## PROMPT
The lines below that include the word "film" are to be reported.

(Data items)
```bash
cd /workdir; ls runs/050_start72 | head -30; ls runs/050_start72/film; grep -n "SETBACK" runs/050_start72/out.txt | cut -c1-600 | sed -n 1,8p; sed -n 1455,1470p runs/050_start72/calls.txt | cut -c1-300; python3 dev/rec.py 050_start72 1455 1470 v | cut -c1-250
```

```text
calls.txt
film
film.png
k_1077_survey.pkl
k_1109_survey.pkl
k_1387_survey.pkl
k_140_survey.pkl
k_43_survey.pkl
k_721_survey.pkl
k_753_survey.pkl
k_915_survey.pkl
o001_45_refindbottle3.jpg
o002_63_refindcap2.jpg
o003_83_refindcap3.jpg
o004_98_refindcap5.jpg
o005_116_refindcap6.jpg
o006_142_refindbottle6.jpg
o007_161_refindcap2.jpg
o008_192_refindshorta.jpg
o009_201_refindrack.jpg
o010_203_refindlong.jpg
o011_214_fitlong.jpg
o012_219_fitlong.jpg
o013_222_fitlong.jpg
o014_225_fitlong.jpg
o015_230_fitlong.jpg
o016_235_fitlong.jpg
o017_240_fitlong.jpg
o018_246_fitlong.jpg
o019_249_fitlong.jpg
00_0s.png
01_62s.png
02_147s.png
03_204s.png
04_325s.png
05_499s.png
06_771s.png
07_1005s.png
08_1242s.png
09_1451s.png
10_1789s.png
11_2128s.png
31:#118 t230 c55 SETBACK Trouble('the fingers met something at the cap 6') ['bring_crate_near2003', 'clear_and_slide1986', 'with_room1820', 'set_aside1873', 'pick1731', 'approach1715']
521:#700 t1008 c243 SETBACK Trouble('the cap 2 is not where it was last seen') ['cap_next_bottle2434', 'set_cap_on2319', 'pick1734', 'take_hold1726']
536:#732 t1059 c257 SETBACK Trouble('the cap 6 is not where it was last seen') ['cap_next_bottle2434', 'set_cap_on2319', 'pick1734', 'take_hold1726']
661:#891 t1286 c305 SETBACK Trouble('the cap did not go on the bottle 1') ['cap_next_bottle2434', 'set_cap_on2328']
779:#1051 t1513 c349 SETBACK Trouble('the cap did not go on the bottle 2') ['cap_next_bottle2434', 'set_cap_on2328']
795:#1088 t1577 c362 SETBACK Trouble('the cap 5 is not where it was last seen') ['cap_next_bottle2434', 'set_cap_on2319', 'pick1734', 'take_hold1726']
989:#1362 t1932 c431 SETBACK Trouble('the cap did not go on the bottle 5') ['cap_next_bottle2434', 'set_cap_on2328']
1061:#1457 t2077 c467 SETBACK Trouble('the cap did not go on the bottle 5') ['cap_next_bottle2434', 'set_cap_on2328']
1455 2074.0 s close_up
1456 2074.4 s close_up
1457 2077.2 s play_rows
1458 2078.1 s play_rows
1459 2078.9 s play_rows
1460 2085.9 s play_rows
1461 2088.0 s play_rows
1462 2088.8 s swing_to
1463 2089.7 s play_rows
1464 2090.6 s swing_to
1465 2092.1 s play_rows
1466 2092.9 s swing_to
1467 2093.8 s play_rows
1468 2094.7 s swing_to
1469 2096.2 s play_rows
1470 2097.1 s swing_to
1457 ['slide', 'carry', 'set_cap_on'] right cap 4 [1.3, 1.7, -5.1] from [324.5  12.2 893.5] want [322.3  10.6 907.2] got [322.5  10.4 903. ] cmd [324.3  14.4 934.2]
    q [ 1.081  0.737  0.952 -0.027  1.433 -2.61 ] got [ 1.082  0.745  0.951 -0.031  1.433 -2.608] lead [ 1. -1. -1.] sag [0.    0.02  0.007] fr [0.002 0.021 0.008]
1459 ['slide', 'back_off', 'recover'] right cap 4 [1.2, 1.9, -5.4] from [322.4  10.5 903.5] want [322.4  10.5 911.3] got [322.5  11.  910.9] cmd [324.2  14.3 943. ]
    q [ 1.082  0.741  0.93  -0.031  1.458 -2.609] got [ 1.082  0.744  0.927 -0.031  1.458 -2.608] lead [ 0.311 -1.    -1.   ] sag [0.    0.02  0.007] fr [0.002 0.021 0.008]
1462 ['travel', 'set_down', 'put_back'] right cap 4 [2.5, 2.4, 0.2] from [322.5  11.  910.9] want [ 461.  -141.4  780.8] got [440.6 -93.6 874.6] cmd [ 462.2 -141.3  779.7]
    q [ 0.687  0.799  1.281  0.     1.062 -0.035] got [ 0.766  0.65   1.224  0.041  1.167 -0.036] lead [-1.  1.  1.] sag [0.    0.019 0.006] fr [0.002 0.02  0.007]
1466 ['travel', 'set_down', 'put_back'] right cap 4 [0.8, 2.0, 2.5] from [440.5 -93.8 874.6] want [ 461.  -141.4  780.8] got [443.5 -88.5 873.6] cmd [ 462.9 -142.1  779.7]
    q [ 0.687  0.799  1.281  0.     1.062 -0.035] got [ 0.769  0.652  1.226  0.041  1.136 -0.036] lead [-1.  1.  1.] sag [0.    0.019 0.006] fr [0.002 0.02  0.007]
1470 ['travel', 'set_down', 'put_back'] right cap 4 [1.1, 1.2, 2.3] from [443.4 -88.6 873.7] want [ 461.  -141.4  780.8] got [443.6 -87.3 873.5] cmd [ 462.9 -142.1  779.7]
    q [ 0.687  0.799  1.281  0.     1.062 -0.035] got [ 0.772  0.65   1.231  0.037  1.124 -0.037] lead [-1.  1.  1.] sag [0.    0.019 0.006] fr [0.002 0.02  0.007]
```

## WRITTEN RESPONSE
cd /workdir; ls runs/050_start72 | head -30; ls runs/050_start72/film; grep -n "SETBACK" runs/050_start72/out.txt | cut -c1-600 | sed -n 1,8p; sed -n 1455,1470p runs/050_start72/calls.txt | cut -c1-300; python3 dev/rec.py 050_start72 1455 1470 v | cut -c1-250
film
film.png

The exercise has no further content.